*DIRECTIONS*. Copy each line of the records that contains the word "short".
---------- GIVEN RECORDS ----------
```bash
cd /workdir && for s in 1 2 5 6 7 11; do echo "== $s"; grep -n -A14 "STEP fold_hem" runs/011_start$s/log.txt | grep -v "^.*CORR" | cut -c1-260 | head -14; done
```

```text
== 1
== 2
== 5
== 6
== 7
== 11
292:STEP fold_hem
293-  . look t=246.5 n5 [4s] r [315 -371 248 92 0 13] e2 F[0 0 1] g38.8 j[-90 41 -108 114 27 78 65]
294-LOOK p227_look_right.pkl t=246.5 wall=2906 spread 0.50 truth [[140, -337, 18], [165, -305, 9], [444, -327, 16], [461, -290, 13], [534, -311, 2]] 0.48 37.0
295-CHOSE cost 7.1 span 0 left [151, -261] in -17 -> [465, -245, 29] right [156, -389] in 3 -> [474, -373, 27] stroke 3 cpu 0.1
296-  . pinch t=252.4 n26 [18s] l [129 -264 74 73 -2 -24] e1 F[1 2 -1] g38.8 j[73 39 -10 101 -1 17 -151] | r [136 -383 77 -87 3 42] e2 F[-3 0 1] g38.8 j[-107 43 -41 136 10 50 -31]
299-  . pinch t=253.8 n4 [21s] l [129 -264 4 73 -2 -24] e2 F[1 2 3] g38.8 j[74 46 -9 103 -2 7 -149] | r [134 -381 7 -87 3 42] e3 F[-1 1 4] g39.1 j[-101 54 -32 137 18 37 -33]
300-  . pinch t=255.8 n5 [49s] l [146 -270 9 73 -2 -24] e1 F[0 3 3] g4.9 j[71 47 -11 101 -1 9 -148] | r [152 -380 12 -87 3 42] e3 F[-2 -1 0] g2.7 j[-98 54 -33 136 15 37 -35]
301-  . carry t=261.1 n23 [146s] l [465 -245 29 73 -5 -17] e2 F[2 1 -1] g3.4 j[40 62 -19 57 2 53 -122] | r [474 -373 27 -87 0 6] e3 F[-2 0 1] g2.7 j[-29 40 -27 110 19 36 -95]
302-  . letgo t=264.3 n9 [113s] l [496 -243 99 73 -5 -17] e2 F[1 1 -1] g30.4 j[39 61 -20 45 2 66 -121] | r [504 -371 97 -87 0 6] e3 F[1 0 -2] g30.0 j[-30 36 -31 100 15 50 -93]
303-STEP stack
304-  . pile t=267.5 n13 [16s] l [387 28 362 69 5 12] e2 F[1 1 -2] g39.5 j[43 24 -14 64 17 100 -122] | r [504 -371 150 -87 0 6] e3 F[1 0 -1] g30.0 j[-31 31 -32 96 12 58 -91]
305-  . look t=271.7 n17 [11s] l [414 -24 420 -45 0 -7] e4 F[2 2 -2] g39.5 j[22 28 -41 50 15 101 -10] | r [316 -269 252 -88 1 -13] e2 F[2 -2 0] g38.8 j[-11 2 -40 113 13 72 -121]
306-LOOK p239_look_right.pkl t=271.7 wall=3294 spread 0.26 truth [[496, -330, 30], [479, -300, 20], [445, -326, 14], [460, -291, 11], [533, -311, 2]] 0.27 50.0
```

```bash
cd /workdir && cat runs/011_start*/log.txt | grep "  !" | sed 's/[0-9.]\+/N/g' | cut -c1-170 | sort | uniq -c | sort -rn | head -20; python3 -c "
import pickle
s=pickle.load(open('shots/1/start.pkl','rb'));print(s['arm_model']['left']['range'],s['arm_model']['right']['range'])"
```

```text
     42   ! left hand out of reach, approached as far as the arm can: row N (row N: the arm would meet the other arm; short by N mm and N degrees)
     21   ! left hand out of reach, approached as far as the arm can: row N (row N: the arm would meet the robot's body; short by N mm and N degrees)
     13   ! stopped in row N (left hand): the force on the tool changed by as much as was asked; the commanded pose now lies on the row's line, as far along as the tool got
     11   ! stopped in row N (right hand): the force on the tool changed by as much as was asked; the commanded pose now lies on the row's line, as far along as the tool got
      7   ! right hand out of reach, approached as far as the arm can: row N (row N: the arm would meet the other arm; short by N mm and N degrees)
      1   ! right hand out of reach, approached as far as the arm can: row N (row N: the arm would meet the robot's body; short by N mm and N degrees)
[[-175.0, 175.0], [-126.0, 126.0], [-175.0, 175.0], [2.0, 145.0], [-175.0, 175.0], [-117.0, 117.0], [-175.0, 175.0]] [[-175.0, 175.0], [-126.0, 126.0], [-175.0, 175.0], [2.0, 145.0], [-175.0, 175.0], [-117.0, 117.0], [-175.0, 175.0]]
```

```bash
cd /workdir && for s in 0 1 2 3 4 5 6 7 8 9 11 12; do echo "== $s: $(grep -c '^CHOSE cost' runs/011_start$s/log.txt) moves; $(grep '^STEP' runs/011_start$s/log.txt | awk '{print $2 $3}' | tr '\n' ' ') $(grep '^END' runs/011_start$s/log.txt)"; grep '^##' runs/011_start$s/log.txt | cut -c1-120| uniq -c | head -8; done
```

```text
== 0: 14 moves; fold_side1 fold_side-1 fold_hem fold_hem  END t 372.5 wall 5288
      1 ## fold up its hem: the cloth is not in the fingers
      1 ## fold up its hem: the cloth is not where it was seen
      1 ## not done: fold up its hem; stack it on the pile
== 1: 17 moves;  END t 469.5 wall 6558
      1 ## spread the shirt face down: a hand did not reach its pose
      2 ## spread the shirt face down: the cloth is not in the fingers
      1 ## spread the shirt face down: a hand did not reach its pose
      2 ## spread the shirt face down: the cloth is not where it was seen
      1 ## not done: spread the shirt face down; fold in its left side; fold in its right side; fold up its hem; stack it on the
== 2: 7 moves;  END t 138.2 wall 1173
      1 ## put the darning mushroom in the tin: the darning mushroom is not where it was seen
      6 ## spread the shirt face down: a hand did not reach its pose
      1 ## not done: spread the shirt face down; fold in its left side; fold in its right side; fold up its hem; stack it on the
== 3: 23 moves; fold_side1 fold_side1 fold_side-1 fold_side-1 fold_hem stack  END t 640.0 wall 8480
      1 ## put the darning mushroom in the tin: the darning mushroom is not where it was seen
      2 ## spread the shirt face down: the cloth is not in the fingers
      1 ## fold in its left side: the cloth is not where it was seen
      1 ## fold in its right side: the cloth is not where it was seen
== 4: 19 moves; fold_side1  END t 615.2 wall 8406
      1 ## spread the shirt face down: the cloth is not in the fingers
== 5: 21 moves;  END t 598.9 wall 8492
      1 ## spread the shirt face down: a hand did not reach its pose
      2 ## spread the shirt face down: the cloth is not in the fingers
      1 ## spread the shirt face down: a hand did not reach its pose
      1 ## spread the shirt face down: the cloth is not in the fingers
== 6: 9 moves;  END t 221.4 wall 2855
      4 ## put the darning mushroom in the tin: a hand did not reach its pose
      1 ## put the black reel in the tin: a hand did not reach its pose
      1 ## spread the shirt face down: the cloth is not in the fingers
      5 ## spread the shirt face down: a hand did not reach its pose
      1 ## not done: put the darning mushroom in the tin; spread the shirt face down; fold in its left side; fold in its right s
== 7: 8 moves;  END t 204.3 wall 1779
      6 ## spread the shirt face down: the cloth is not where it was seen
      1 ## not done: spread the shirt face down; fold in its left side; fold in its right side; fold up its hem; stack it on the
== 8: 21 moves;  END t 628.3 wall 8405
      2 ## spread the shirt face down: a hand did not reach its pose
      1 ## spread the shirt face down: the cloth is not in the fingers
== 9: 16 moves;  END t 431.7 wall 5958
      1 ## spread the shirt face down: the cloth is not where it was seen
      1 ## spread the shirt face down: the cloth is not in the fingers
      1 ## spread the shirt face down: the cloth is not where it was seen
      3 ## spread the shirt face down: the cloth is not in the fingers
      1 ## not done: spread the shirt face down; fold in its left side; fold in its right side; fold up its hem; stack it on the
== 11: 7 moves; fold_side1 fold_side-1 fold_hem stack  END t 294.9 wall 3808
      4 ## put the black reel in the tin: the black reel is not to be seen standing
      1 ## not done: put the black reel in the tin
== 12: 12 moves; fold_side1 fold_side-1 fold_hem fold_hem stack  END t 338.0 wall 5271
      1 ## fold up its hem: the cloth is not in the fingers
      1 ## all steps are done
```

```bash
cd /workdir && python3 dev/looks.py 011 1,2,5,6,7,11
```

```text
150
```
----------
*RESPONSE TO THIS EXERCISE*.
     42   ! left hand out of reach, approached as far as the arm can: row N (row N: the arm would meet the other arm; short by N mm and N degrees)
     21   ! left hand out of reach, approached as far as the arm can: row N (row N: the arm would meet the robot's body; short by N mm and N degrees)
      7   ! right hand out of reach, approached as far as the arm can: row N (row N: the arm would meet the other arm; short by N mm and N degrees)
      1   ! right hand out of reach, approached as far as the arm can: row N (row N: the arm would meet the robot's body; short by N mm and N degrees)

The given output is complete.